In light of the recent bankruptcies and restructuring of GM and Chrysler, it is useful to recall the prescient words of Uwe Reinhardt, a Princeton University health care economist, who described the Big Three “a social insurance system that sells cars to finance itself.” (NYT 7/15/03).

 

The absence of a single-payer system gave US auto firms a $4 per hour disadvantage relative to Canada, according to calculations by the Canadian Auto Workers.

 

Similarly, former General Motors CEO Rick Wagoner estimated that US health costs represented about $1,400 a vehicle. "Health care put us at a $5 billion disadvantage against Toyota," Wagoner stated.

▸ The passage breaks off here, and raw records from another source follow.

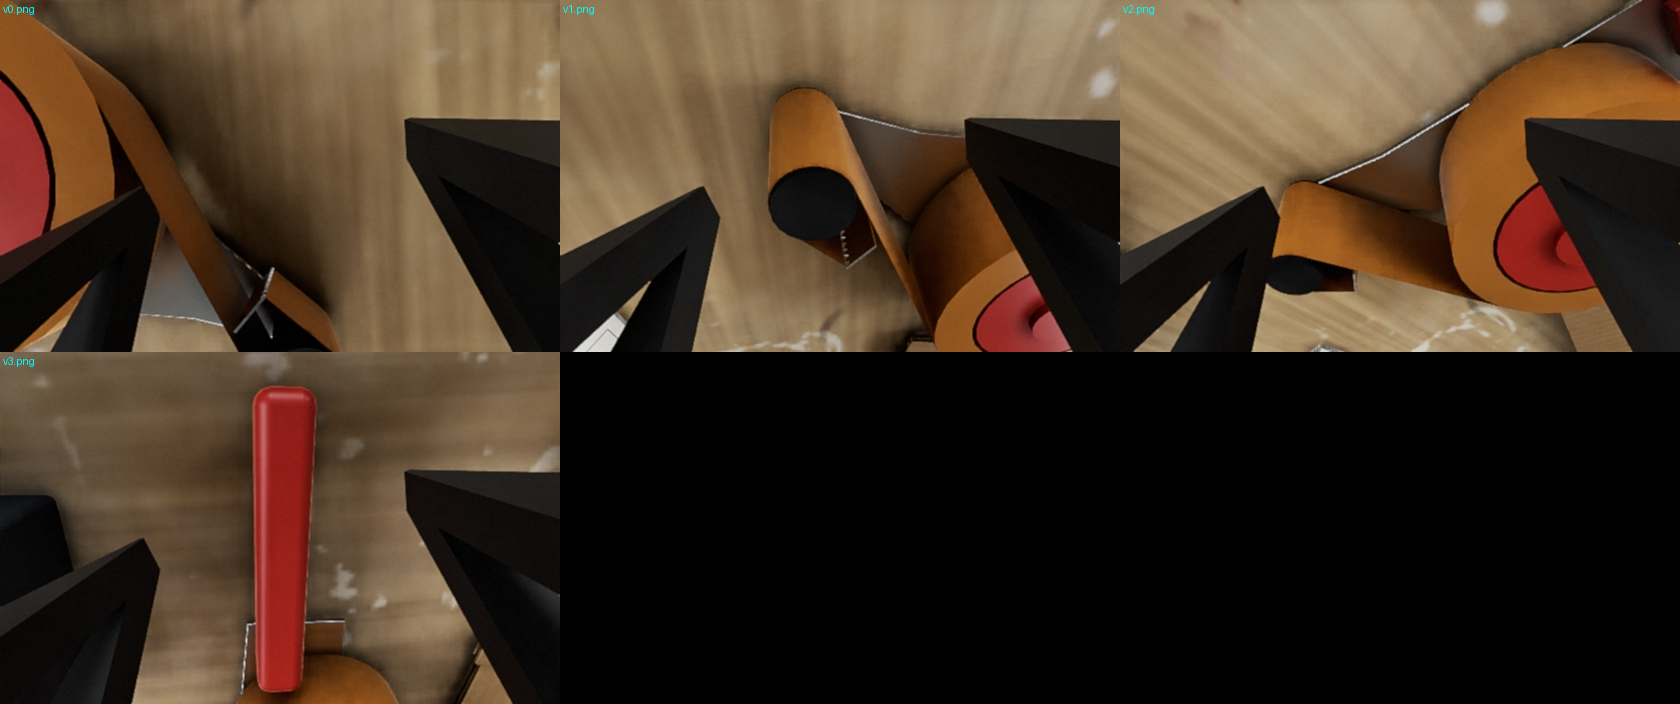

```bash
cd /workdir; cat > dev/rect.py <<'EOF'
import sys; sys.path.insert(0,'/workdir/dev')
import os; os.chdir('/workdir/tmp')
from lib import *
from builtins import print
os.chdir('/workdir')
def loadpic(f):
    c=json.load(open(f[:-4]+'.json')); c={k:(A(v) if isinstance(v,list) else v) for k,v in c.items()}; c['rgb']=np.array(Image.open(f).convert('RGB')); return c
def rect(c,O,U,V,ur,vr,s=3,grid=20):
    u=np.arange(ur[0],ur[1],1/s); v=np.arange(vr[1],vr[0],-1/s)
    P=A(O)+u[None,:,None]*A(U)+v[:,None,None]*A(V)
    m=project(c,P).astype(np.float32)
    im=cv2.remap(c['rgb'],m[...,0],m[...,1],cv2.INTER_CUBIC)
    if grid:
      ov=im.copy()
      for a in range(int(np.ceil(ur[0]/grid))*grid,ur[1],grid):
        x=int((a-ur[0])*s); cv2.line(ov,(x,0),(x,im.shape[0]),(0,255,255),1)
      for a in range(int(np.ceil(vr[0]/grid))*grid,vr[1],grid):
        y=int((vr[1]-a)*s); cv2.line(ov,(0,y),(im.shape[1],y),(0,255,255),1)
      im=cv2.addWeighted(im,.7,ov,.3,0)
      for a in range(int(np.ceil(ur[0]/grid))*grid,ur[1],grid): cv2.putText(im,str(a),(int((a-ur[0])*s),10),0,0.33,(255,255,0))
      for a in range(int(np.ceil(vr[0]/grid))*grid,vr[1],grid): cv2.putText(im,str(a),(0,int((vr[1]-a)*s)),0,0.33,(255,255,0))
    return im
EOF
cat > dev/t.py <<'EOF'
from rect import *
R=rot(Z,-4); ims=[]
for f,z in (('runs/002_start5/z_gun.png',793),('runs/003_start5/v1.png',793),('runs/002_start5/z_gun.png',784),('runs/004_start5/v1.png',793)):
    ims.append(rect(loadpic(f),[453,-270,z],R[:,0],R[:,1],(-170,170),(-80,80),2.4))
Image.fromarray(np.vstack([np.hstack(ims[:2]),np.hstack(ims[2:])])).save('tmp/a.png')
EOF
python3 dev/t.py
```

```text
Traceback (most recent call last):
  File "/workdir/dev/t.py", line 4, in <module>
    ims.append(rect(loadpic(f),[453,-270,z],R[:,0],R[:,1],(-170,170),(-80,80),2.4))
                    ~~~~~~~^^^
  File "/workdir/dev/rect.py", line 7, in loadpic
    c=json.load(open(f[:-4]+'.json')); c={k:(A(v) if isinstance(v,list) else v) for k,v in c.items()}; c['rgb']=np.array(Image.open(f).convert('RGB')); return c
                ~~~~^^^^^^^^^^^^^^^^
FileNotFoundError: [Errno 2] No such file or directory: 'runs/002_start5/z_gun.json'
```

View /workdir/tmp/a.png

Since the profit on a small car is roughly $1,000, the US automakers have been essentially sacrificing as much as 60% of their potential profit on small cars. (In part that explains their heavy reliance on SUVs, which yielded a profit of as much as $10,000 each.)

 

While GM advocated single-payer health care in the early 1990's under then-CEO Jack Smith, the automakers seemed to lose interest later in the decade as their profits soared as a result of heavy SUV sales. GM even added two pharmaceutical executives to its board of directors, thereby inserting implacable foes of health care reform on its top leadership body. Drug companies fear that single-payer health care will result in negotiated prices for pharmaceuticals, as they do in most nations.  (See Morton Mintz, "Single Payer is Good for Business, Nation, 11/15/04)

 

One of the most pernicious outcomes of the "bailout" agreements is that the UAW's health care programs for retirees are now heavily reliant on GM and Chrysler stock. In the stock price drops, retiree health benefits will be on the chopping block.